Elle montre également qu’une voiture de course efficace n’est pas nécessairement celle qui domine une seule donnée technique. La 166 MM ne repose ni sur une puissance hors norme ni sur une technologie isolée. Son avantage vient d’un ensemble cohérent composé d’un moteur souple et performant, d’une masse faible, d’une carrosserie aérodynamique et d’une architecture suffisamment robuste pour supporter de longues heures de compétition.

Pourquoi la Ferrari 166 MM est-elle si importante ?

La 166 MM n’est pas la première Ferrari, mais elle compte parmi les premières à avoir donné une dimension internationale au nom de Maranello. Ses succès de 1949 installent plusieurs caractéristiques qui deviendront indissociables de l’image de la marque : le moteur V12, la compétition d’endurance, la légèreté et la recherche d’un équilibre entre performance mécanique et élégance.

Elle occupe également une position particulière entre les automobiles de route et les voitures de compétition spécialisées. Sa carrosserie Touring est suffisamment raffinée pour devenir une référence esthétique, tout en restant directement dictée par les exigences de poids et de vitesse.

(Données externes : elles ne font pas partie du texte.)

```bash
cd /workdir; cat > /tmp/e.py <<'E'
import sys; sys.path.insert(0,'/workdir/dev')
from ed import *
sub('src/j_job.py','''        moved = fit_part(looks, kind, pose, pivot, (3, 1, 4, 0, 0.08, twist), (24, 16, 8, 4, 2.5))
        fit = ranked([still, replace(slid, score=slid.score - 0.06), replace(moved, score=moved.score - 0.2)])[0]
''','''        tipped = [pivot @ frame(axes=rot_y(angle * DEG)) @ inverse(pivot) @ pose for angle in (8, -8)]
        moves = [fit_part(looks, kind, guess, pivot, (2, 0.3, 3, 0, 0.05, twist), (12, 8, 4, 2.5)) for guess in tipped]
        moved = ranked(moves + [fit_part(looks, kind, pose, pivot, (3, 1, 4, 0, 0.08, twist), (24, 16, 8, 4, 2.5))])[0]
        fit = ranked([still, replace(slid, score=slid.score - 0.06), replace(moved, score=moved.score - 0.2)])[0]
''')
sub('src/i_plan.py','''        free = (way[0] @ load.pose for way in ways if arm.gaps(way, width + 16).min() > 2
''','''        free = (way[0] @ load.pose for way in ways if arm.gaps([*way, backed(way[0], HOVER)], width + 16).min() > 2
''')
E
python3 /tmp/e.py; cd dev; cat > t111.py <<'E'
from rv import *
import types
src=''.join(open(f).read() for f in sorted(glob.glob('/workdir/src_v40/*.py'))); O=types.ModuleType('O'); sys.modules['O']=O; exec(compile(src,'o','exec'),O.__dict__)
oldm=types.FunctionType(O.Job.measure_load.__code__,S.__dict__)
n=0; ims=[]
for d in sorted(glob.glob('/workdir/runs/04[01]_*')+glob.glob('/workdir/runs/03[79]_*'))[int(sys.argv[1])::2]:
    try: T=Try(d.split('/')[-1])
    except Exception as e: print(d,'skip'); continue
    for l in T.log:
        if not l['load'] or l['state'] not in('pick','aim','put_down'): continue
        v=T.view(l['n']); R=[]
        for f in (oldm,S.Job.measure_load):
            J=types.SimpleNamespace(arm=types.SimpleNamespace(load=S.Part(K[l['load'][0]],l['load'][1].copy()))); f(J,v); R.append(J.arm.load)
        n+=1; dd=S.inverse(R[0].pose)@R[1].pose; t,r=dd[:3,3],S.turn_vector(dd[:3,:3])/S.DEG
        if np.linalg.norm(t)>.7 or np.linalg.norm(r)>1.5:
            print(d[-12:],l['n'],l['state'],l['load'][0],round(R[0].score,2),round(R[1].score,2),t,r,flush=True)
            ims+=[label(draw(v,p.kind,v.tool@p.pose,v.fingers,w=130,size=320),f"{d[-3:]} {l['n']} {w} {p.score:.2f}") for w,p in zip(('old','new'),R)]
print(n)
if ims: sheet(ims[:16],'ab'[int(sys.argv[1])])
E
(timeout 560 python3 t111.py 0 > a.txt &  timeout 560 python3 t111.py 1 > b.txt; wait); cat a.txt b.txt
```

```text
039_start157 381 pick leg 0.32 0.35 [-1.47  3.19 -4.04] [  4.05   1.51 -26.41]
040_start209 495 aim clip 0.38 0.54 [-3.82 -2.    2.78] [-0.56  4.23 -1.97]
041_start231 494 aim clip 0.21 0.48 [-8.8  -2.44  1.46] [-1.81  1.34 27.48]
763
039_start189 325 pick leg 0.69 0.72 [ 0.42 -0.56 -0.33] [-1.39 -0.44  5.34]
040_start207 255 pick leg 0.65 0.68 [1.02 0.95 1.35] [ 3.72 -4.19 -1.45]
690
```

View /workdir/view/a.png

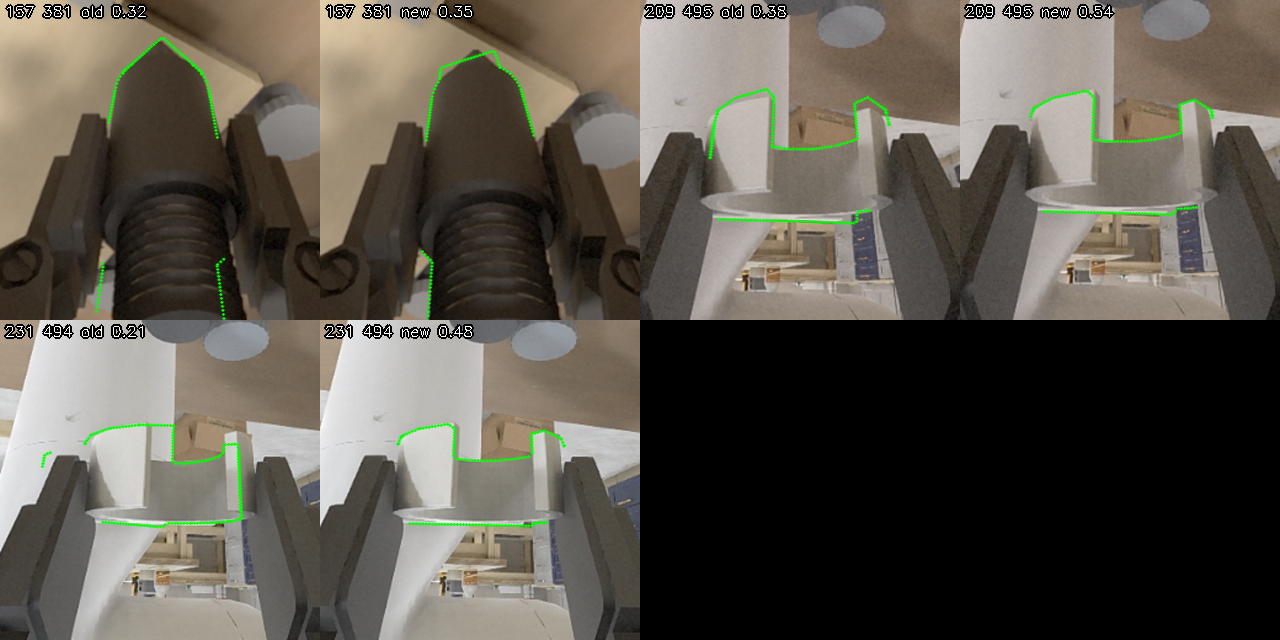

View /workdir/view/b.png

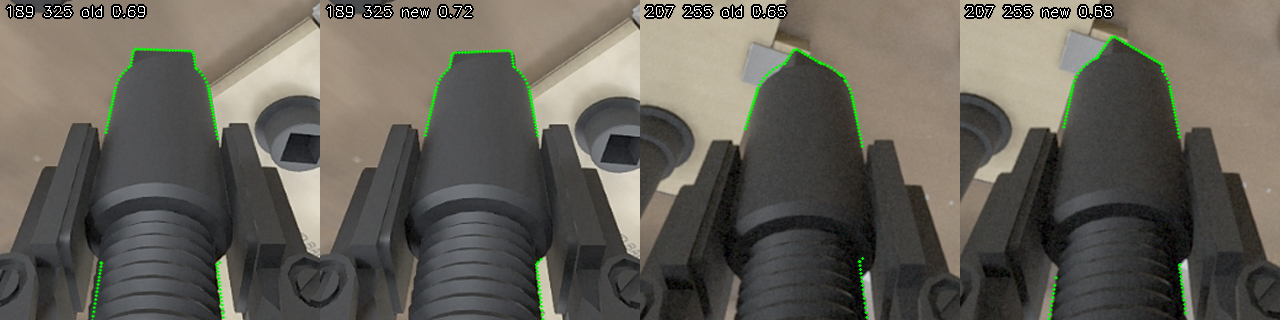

Cette double identité explique pourquoi la 166 MM intéresse autant les amateurs de design que les historiens du sport automobile.

Son héritage se lit enfin dans les Ferrari de compétition qui lui succèdent. L’appellation MM réapparaît sur des modèles plus puissants, conçus pour répondre à l’augmentation des performances et à l’évolution de la concurrence. La Ferrari 340 MM illustre cette montée en cylindrée, mais la 166 MM reste le modèle qui a donné à ces deux lettres leur première portée historique chez Ferrari.